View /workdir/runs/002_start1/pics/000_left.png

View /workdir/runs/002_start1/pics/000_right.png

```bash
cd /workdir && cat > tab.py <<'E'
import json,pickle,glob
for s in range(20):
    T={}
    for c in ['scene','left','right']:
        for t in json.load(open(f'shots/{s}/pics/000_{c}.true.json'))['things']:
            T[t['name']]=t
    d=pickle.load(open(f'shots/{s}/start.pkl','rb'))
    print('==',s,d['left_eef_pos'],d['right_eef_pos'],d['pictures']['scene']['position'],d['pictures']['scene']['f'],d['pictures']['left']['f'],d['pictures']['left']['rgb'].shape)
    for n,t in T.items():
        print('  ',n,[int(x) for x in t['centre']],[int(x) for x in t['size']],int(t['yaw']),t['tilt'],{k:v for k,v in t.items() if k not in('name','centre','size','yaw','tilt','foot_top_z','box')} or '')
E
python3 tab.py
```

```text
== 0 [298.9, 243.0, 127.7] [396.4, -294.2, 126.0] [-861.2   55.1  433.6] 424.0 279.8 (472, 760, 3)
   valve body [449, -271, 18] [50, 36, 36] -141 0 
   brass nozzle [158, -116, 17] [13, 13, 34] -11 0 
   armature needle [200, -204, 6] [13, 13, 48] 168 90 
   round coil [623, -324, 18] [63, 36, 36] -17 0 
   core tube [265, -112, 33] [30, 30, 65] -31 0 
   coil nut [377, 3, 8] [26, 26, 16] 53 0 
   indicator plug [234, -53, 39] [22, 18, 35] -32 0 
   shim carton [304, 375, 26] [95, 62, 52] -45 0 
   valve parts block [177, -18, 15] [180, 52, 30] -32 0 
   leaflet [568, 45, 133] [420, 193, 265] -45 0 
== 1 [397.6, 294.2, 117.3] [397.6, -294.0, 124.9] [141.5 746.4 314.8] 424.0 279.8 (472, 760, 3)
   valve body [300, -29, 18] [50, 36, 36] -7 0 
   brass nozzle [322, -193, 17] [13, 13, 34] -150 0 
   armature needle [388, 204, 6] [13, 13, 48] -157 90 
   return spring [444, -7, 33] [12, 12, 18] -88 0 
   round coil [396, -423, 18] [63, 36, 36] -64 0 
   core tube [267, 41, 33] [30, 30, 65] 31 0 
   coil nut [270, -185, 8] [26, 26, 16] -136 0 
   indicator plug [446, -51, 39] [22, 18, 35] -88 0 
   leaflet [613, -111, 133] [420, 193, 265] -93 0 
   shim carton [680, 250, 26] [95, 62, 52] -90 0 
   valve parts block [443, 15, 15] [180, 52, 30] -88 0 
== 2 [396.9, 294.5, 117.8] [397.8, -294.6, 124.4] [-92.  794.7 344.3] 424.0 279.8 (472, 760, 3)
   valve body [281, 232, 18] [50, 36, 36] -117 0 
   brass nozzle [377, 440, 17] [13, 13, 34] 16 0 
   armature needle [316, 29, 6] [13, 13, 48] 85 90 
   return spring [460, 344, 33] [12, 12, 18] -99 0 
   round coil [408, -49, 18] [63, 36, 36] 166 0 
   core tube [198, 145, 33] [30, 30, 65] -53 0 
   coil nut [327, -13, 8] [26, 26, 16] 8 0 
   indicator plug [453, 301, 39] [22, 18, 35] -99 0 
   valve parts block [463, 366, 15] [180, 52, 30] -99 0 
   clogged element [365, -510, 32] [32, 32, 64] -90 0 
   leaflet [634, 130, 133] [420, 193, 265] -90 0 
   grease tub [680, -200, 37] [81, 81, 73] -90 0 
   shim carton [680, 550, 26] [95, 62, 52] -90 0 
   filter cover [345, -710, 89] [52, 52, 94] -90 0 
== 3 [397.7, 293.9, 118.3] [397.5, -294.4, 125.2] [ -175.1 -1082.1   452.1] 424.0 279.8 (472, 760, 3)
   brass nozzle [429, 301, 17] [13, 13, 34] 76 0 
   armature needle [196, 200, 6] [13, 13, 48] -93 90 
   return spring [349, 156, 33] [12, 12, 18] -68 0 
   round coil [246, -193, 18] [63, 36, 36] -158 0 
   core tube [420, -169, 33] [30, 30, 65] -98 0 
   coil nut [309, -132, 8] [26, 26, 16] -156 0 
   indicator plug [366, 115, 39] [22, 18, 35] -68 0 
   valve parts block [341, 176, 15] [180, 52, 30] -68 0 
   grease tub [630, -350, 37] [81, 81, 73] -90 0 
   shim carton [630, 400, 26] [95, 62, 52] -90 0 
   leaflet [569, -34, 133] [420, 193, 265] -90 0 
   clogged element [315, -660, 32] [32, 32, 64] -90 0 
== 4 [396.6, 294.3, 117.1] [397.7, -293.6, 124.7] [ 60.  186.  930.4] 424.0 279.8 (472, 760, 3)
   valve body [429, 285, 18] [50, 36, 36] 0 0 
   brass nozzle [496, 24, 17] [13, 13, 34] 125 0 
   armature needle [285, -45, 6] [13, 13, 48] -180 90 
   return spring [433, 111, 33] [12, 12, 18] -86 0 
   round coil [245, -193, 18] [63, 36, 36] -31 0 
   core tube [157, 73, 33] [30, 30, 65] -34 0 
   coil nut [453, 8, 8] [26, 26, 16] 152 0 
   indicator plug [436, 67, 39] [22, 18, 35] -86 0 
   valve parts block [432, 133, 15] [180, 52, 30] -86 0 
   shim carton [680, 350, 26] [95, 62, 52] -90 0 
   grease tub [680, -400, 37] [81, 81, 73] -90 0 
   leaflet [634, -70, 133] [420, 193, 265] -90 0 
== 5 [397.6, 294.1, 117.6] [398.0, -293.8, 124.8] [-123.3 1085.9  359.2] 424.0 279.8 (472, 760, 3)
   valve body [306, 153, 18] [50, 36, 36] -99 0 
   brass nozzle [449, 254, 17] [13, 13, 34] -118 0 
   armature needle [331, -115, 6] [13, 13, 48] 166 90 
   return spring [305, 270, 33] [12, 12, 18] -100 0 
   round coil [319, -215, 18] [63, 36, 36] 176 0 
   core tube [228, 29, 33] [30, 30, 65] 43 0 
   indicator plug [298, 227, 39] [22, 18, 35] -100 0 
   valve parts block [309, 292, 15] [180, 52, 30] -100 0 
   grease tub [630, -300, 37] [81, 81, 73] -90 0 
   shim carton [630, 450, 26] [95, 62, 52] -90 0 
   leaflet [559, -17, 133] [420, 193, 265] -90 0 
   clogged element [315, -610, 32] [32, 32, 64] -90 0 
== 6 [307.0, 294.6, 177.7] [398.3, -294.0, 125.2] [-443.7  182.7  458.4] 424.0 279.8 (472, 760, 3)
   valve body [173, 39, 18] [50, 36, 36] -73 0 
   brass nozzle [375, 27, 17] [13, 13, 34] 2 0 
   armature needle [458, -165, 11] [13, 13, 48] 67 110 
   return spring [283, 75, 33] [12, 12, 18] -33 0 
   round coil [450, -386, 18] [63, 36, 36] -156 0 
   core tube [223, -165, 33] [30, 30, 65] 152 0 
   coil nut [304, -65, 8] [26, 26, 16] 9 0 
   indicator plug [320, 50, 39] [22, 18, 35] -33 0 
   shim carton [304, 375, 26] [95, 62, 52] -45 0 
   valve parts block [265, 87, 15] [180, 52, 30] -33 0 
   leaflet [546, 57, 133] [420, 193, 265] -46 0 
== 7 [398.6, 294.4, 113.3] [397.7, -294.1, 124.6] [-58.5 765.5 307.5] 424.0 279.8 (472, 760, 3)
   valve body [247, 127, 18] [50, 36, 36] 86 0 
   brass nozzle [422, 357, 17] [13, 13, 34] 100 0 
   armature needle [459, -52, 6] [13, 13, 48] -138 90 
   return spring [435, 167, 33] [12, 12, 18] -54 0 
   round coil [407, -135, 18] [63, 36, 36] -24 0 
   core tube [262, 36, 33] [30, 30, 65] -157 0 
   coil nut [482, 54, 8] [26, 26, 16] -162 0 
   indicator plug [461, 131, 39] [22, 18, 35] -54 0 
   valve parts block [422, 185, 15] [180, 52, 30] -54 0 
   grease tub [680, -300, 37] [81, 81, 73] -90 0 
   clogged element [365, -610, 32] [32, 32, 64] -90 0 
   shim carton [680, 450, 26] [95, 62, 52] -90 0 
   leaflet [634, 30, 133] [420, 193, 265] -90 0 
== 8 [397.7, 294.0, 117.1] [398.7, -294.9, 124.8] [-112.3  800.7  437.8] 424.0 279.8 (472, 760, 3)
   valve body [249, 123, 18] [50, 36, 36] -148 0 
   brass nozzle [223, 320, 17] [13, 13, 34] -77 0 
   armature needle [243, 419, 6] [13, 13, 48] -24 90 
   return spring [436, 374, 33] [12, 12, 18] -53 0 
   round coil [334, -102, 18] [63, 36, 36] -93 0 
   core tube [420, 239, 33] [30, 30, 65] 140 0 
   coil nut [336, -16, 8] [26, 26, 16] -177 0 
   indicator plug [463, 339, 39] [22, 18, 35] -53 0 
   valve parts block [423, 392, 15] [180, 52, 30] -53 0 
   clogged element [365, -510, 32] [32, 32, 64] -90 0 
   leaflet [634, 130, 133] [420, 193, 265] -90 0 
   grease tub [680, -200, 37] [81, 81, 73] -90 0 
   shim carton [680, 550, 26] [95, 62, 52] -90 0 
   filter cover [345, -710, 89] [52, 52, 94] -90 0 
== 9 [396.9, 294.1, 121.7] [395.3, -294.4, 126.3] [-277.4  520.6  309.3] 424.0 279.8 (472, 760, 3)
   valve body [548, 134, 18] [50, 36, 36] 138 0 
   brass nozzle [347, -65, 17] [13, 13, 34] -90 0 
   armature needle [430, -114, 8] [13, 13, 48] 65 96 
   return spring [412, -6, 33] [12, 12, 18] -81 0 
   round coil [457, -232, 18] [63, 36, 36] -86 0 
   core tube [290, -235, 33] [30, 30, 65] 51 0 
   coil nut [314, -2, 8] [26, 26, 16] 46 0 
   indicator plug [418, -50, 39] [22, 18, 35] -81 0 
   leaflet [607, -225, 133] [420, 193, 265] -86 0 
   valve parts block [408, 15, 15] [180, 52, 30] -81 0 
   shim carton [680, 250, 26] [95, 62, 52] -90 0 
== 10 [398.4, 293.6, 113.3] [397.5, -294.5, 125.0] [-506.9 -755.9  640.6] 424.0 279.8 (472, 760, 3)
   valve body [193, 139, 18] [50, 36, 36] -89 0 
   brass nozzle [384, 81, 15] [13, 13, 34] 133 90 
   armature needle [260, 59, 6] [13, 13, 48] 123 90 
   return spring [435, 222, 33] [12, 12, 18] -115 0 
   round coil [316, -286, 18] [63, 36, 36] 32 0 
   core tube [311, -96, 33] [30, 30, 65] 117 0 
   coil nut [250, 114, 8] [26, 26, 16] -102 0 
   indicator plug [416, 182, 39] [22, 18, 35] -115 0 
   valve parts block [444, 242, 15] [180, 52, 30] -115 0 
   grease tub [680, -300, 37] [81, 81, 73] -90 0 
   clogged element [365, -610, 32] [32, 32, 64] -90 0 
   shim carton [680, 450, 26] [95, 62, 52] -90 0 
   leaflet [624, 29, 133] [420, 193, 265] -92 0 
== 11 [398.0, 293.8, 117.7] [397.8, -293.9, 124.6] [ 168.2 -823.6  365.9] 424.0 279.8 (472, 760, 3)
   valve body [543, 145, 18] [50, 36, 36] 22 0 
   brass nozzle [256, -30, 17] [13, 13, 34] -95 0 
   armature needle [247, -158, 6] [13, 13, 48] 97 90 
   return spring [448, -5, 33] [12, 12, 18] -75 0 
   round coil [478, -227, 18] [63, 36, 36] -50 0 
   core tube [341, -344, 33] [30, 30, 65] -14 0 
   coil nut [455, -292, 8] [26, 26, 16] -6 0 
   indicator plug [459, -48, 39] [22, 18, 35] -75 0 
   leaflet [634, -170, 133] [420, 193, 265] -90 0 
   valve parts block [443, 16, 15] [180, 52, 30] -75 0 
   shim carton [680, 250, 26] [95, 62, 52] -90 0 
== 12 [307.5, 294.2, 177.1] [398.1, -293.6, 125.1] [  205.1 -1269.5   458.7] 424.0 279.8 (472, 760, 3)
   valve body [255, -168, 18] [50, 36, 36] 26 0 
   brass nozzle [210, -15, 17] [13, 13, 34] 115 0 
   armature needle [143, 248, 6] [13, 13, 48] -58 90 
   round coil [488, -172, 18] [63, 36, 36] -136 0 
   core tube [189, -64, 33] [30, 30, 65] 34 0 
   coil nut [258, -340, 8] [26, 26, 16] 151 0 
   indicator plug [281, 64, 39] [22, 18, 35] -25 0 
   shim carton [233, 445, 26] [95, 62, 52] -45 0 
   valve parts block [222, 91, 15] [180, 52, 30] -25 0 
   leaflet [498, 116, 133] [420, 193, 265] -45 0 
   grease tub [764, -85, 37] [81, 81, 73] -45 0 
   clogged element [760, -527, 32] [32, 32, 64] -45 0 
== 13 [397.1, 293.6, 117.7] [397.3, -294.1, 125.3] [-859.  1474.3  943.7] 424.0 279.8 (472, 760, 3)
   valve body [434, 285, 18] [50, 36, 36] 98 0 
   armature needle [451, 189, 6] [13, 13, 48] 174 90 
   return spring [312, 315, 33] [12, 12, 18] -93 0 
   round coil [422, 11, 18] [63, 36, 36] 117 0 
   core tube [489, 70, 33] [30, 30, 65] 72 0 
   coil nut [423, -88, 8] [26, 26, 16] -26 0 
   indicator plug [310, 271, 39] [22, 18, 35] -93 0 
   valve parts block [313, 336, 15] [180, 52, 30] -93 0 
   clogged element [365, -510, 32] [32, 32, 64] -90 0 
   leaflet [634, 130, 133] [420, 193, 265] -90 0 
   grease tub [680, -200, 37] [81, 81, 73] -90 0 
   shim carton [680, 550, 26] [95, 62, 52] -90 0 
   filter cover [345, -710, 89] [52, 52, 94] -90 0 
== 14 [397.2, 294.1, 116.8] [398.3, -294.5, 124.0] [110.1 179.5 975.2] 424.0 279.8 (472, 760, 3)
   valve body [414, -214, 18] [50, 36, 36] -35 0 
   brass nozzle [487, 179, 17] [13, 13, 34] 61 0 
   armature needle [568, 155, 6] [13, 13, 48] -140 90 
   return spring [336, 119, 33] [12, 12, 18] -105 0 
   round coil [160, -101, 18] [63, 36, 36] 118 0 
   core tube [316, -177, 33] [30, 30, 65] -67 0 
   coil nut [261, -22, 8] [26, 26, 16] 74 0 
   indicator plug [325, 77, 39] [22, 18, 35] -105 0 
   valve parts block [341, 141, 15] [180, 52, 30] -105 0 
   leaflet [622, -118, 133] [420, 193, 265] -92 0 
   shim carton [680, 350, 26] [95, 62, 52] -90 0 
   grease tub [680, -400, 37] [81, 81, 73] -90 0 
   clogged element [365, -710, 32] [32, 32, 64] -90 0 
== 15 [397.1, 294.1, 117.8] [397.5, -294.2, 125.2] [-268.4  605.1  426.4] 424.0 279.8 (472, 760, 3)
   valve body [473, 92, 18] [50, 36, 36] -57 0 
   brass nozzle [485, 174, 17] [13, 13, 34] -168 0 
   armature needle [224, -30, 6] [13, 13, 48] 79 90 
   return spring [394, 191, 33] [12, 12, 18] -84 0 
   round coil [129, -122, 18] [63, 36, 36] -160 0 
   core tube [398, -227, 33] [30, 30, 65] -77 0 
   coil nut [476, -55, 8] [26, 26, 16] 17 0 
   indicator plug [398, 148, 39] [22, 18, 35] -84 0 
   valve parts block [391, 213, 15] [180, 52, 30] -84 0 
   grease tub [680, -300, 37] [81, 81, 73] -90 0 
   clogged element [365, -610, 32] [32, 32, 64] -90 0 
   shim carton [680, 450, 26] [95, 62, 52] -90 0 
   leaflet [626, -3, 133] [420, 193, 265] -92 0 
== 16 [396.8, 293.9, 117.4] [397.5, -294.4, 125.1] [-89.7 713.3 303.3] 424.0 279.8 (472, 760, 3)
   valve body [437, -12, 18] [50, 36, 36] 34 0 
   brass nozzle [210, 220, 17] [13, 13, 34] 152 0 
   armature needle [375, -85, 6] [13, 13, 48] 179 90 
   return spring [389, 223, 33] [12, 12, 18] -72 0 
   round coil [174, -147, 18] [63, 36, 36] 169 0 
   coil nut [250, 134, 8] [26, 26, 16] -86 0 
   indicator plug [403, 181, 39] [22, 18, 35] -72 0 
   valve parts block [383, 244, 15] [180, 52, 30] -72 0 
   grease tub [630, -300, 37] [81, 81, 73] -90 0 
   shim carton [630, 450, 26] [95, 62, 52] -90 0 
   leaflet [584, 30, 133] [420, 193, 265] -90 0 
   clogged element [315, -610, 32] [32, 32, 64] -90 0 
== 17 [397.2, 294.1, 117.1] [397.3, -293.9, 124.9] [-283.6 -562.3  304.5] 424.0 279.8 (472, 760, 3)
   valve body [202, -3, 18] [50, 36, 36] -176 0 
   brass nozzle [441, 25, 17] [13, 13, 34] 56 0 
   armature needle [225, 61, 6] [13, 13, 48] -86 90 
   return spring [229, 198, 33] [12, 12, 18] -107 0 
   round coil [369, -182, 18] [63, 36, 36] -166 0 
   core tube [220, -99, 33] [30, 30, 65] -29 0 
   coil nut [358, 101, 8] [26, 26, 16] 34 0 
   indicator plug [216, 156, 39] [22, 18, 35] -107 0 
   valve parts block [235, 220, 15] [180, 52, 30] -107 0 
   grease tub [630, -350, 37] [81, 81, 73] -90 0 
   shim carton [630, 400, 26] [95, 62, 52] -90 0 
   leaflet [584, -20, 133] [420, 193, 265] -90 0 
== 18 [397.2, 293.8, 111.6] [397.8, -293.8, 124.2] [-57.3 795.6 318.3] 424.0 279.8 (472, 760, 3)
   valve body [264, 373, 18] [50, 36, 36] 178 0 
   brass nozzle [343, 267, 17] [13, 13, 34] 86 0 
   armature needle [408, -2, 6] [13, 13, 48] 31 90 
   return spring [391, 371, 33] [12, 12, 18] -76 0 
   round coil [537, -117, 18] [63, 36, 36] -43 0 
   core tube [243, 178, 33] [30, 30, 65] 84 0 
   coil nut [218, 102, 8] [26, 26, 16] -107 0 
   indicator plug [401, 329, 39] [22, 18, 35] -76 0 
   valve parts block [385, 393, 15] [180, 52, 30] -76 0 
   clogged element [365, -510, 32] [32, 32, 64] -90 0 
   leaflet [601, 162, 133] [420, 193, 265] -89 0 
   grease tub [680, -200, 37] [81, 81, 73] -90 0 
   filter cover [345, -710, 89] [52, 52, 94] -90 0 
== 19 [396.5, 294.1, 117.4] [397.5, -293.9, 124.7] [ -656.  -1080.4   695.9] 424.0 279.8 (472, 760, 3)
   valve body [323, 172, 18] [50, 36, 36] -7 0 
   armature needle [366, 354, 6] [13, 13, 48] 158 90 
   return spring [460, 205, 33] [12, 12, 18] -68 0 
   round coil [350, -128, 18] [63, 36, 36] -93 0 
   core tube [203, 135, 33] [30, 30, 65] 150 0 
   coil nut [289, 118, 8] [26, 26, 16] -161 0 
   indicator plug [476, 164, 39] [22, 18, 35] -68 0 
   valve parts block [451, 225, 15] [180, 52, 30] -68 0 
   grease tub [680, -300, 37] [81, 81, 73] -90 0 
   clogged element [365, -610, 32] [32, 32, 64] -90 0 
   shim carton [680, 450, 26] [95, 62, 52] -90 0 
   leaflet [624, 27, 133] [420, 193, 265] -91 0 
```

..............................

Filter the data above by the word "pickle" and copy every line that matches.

import json,pickle,glob
    d=pickle.load(open(f'shots/{s}/start.pkl','rb'))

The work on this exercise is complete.